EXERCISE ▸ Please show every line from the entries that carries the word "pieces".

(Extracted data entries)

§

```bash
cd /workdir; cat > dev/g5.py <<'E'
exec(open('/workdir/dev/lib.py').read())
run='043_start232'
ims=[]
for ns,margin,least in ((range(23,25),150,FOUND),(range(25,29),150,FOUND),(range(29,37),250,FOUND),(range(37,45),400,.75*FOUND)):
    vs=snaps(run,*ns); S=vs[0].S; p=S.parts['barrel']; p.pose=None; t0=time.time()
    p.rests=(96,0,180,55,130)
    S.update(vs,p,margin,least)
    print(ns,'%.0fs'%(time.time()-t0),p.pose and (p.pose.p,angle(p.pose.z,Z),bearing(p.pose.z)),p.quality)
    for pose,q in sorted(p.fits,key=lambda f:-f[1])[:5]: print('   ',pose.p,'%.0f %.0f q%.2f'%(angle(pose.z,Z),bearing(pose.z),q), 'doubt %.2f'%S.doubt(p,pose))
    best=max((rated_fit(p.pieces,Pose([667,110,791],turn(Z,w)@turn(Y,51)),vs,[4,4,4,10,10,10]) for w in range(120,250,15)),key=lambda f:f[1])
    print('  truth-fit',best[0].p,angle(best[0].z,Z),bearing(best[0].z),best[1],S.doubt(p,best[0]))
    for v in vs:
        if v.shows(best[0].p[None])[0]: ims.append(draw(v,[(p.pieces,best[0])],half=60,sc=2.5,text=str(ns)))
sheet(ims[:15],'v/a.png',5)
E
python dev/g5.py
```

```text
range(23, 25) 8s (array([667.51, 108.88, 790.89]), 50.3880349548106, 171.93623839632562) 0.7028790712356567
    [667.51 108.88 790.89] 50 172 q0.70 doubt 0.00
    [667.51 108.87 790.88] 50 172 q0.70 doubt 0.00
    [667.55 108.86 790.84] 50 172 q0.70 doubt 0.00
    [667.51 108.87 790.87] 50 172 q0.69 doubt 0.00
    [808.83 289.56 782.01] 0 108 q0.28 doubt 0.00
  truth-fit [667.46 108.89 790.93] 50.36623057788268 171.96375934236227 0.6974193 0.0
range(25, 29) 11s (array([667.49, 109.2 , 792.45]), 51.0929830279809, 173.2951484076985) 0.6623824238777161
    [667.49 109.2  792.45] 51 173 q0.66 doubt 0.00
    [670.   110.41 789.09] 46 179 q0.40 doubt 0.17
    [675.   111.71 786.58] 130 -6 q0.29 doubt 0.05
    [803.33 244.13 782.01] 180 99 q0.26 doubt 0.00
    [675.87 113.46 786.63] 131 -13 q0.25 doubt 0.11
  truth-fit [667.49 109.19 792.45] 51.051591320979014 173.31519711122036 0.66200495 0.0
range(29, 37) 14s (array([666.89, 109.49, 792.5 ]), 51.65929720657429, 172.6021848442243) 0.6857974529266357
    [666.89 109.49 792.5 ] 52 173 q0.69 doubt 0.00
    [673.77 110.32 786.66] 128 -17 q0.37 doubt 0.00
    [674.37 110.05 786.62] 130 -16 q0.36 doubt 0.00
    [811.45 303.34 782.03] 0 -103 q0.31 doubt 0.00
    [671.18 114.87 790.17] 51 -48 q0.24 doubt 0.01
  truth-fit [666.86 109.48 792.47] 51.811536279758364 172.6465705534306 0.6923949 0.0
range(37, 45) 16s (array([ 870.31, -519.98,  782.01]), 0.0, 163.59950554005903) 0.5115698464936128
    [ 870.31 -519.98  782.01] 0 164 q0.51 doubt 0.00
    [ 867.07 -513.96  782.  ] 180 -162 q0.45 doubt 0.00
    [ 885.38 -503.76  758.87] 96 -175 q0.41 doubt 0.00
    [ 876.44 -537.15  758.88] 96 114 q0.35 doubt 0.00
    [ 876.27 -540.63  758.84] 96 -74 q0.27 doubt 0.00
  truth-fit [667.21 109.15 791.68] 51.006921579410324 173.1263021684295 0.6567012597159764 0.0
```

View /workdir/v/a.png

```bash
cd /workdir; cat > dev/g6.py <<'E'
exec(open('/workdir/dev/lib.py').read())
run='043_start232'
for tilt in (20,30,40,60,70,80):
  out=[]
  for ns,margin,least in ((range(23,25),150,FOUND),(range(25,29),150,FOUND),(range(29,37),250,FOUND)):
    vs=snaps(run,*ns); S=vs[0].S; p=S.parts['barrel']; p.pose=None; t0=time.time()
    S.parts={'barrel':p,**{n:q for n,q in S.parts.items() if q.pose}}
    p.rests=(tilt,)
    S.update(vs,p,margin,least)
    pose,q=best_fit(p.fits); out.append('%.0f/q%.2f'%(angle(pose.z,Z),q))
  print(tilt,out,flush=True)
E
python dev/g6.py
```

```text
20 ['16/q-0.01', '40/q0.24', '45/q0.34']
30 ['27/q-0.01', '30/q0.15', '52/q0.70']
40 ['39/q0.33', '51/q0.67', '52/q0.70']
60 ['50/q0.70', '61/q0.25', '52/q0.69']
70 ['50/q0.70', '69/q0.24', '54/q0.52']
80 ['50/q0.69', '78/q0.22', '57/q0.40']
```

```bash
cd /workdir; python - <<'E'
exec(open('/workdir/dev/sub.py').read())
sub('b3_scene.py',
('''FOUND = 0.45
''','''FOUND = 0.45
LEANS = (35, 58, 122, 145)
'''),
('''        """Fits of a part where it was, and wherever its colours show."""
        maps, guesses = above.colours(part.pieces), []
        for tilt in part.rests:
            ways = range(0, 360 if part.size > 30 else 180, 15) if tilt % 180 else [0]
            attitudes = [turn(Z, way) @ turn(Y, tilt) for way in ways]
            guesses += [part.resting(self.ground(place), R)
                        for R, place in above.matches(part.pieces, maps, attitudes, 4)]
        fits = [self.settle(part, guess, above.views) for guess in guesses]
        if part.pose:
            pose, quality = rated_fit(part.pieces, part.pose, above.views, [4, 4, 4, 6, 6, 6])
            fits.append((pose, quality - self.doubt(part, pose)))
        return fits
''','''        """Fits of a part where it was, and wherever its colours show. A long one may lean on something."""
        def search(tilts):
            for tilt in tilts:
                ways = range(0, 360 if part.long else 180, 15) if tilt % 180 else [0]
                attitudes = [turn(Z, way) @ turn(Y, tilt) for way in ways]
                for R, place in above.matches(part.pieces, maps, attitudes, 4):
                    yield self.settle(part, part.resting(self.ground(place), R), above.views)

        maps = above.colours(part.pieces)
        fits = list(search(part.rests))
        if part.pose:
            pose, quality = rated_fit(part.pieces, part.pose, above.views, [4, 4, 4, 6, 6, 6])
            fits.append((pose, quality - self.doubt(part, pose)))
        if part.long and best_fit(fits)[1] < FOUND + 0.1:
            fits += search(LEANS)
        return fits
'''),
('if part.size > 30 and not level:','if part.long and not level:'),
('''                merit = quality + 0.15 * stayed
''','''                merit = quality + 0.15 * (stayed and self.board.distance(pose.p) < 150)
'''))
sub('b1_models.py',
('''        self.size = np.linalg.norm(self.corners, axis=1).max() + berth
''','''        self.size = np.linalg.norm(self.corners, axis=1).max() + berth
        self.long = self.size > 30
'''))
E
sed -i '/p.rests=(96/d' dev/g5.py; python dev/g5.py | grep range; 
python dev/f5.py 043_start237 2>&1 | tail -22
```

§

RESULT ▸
    best=max((rated_fit(p.pieces,Pose([667,110,791],turn(Z,w)@turn(Y,51)),vs,[4,4,4,10,10,10]) for w in range(120,250,15)),key=lambda f:f[1])
        if v.shows(best[0].p[None])[0]: ims.append(draw(v,[(p.pieces,best[0])],half=60,sc=2.5,text=str(ns)))
        maps, guesses = above.colours(part.pieces), []
                        for R, place in above.matches(part.pieces, maps, attitudes, 4)]
            pose, quality = rated_fit(part.pieces, part.pose, above.views, [4, 4, 4, 6, 6, 6])
                for R, place in above.matches(part.pieces, maps, attitudes, 4):
        maps = above.colours(part.pieces)
            pose, quality = rated_fit(part.pieces, part.pose, above.views, [4, 4, 4, 6, 6, 6])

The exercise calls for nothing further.